Chareidi Cities Lead in Home Price Rises

By Shimon B. Lifkin

A bird’s-eye view of the city of Bnei Brak. (Gili Yaari/Flash90)

YERUSHALAYIM – Large apartments in chareidi areas, as well as small apartments in central Israel, are among the most expensive in the country, according to figures released on Thursday by Israel’s Central Bureau of Statistics.

The average price of a home bought in the second quarter of 2022 was 1.88 million shekels, up NIS 340,000 since the first quarter of 2020, and up almost NIS 200,00 from the second quarter of 2021.

Leading the upward trajectory over the past two years were Bnei Brak and Beit Shemesh, along with Beersheva, Netanya, Rehovot, Kfar Saba and Ashdod.

In Tel Aviv and nearby central cities—including Rishon Letzion, Ramat Gan and Bat Yam—the prices of smaller apartments have risen most. In the remaining locations including Haifa, Yerushalayim and Ashkelon, the prices of medium-sized apartments (3-4 rooms) have risen most, according to the CBS.

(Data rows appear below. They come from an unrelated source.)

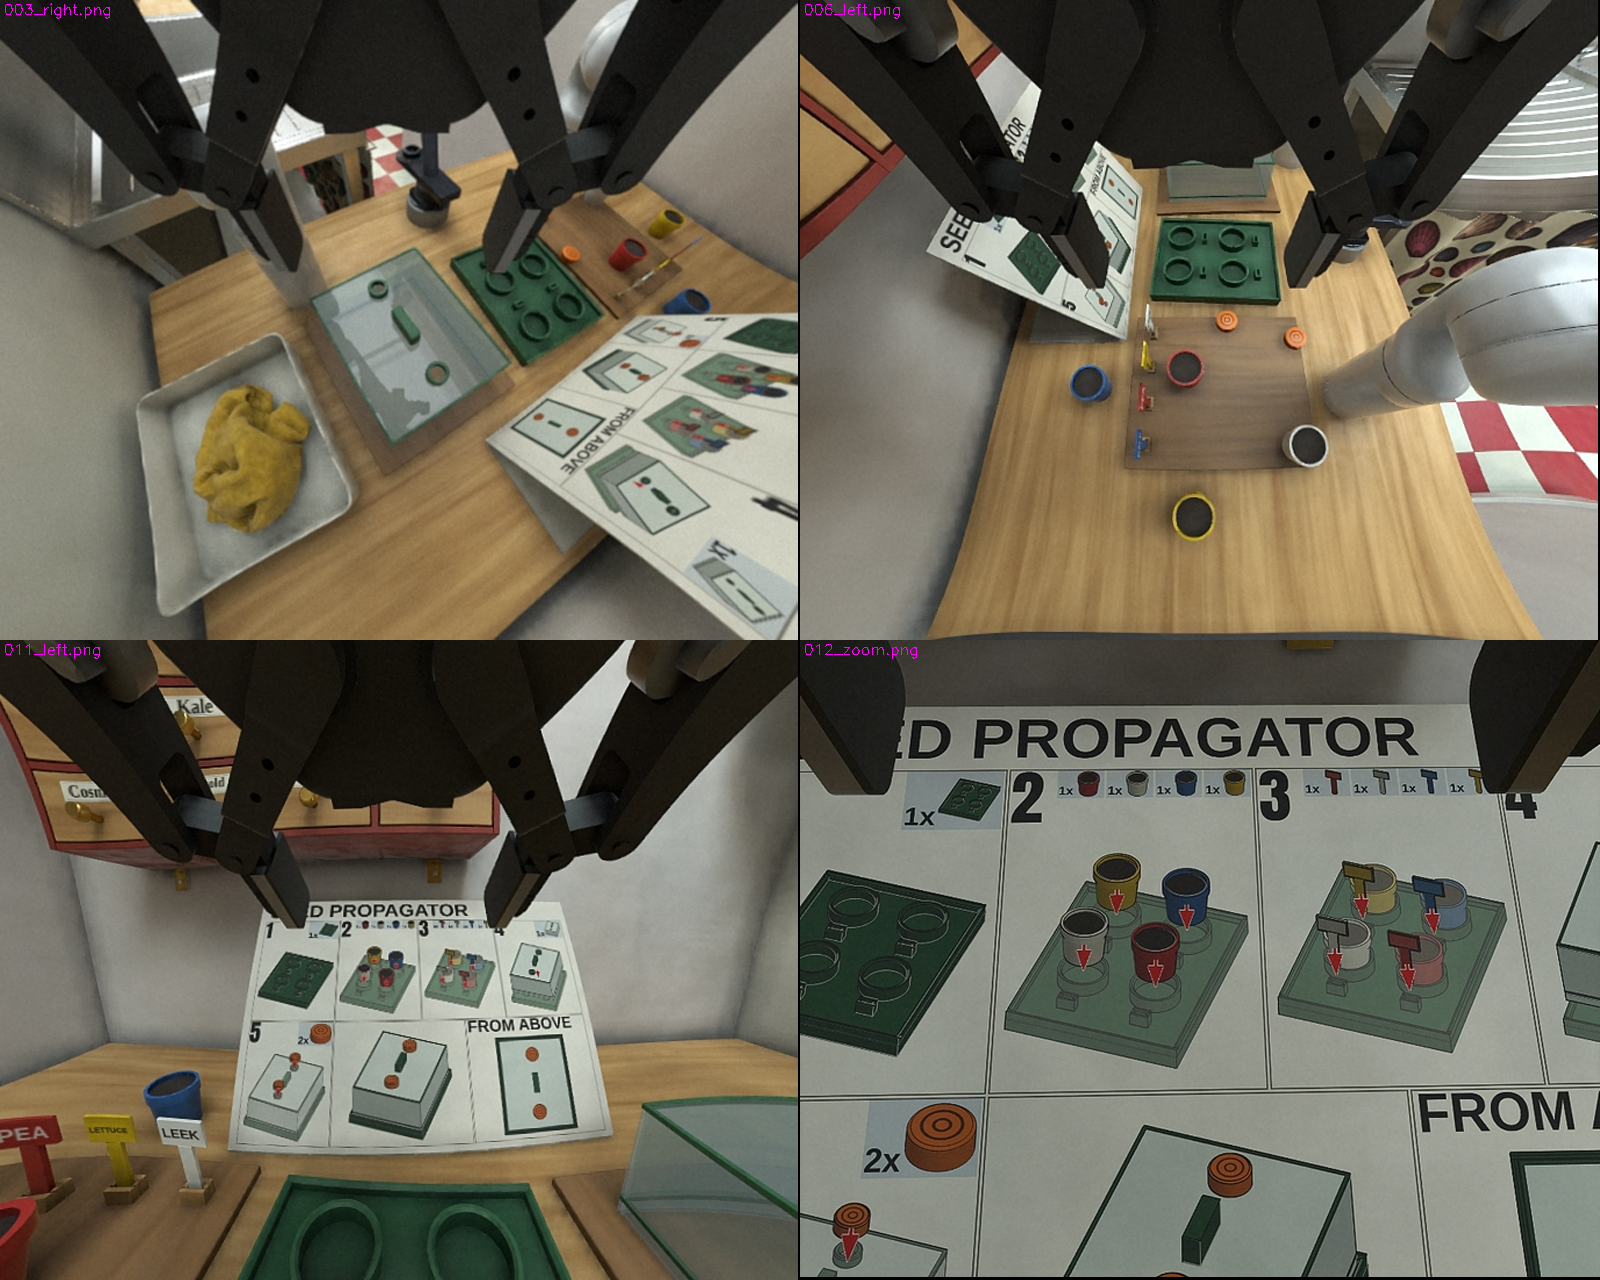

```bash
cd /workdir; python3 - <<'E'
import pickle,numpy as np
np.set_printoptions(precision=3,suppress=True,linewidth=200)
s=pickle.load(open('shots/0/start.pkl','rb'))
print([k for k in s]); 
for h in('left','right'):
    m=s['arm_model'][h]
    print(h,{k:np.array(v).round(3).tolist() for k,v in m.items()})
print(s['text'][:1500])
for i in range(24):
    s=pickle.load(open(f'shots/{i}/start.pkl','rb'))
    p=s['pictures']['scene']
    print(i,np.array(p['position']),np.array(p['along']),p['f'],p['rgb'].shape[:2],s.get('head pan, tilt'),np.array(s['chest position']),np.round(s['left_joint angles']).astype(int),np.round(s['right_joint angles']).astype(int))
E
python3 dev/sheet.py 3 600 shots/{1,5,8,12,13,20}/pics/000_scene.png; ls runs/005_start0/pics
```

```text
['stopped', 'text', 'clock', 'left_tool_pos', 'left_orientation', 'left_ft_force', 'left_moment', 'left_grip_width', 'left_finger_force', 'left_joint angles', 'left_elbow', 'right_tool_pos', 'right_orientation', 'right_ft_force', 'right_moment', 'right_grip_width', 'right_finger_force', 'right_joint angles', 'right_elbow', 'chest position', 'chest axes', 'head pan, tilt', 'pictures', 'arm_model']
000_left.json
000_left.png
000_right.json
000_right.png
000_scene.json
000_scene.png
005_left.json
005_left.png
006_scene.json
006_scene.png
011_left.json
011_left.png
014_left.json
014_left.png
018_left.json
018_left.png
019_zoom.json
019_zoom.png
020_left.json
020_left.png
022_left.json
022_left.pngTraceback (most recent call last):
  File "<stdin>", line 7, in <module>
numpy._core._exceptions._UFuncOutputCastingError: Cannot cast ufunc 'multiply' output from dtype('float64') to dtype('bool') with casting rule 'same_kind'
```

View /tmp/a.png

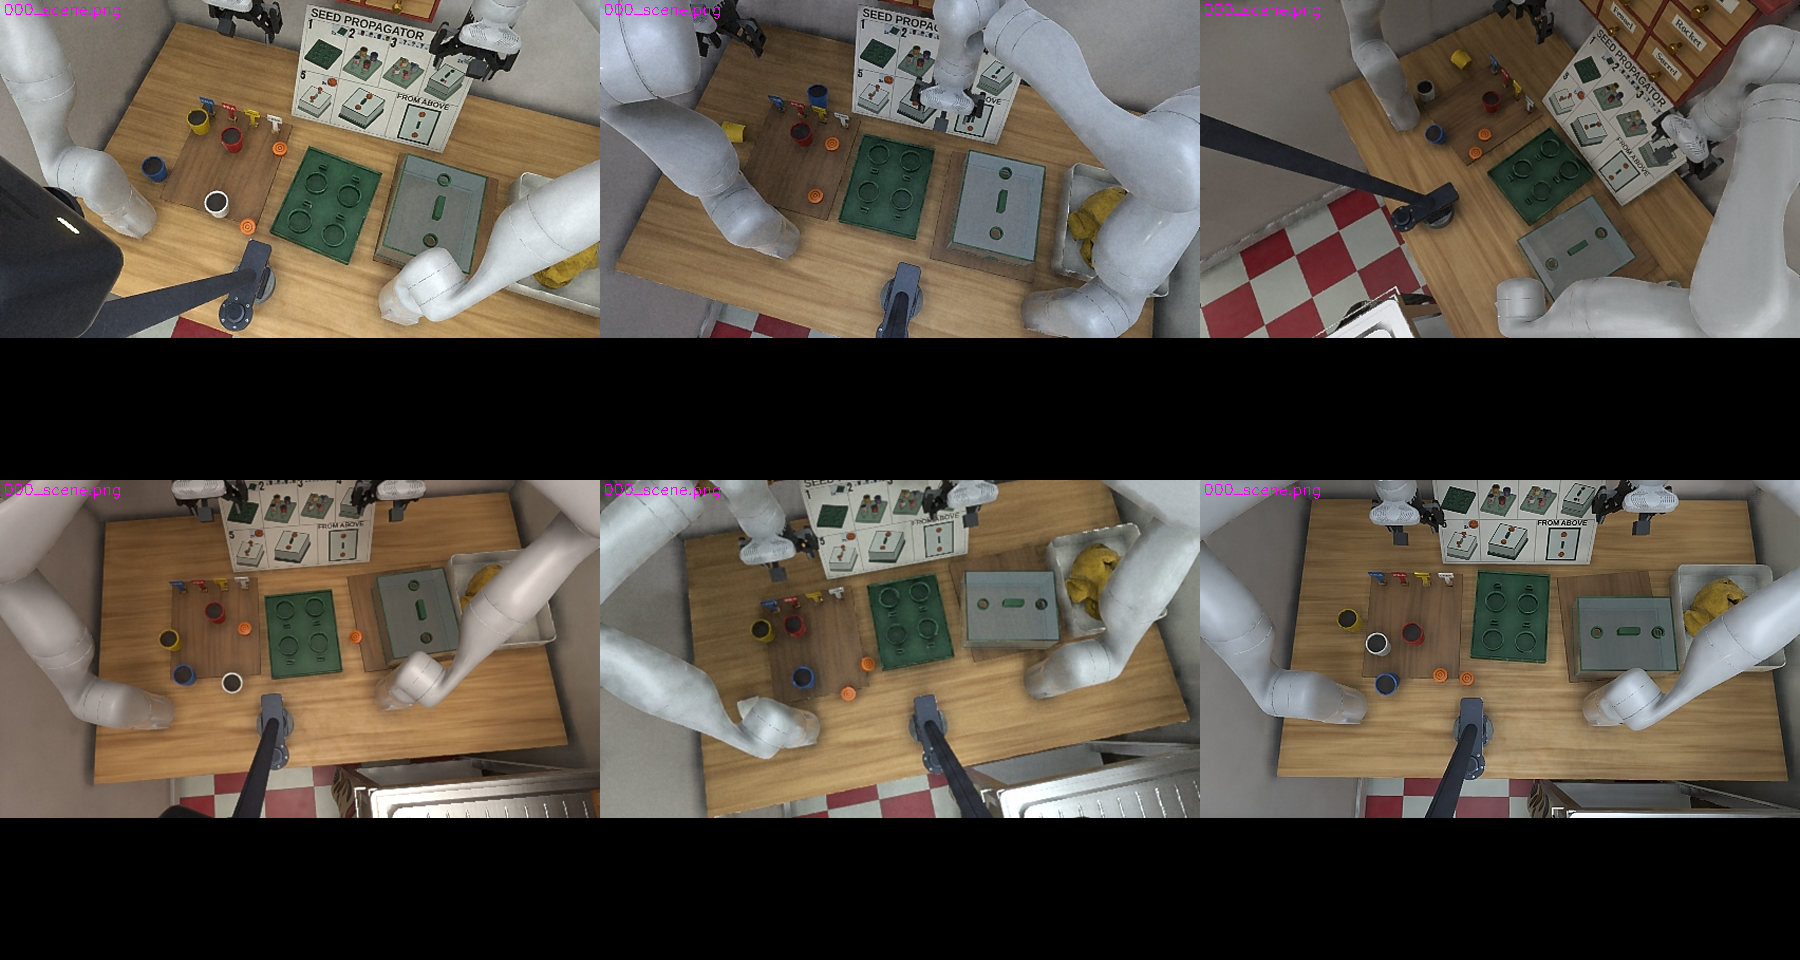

At the top of the lists were 6-room apartments in Beit Shemesh, which have risen by 66% to NIS 3 million; 1-2 room apartments in Ramat Gan, which have risen by 45% to NIS 1.76 million; 1-3 room apartments in Tel Aviv, which have risen by 43% to NIS 3.07 million and NIS 3.47 million respectively; and five-room apartments in Kfar Saba, which have risen by 44% over the past two years to NIS 3.8 million.

The data seemed to contradict the widely-held view that a shortage of housing is causing the price rises. On that theory, it is hard to explain why Tel Aviv, which leads in terms of the construction of new homes in Israel, has seen prices rise faster over the years than most other large cities, commented Globes.

Moreover, attempts in recent years to reduce demand through lotteries for affordable and pricing-out investors through higher taxes have also failed to dampen the market. Such attempts were made when Moshe Kahlon was Minister of Finance, but prices came down only temporarily.

Globes charged that “government policy has also persistently indirectly harmed the rental market. The state puts renters low down on its list of priorities when it comes to housing policy. Firstly, it builds very few homes for long-term rentals while discouraging investors who want to buy homes and rent them out. The result is that the supply of housing for rent is dwindling.” However, the CBS figures do not support complaints that landlords have been hiking up rents. The CBS found that, excluding public housing, rents rose by 0.7% in July, a relatively modest uptick. This only refers to the 86% of tenant with existing contracts, though. For the 10% who renewed their contracts the rent rose by 3.5% and those who moved saw their rent rise by 7%.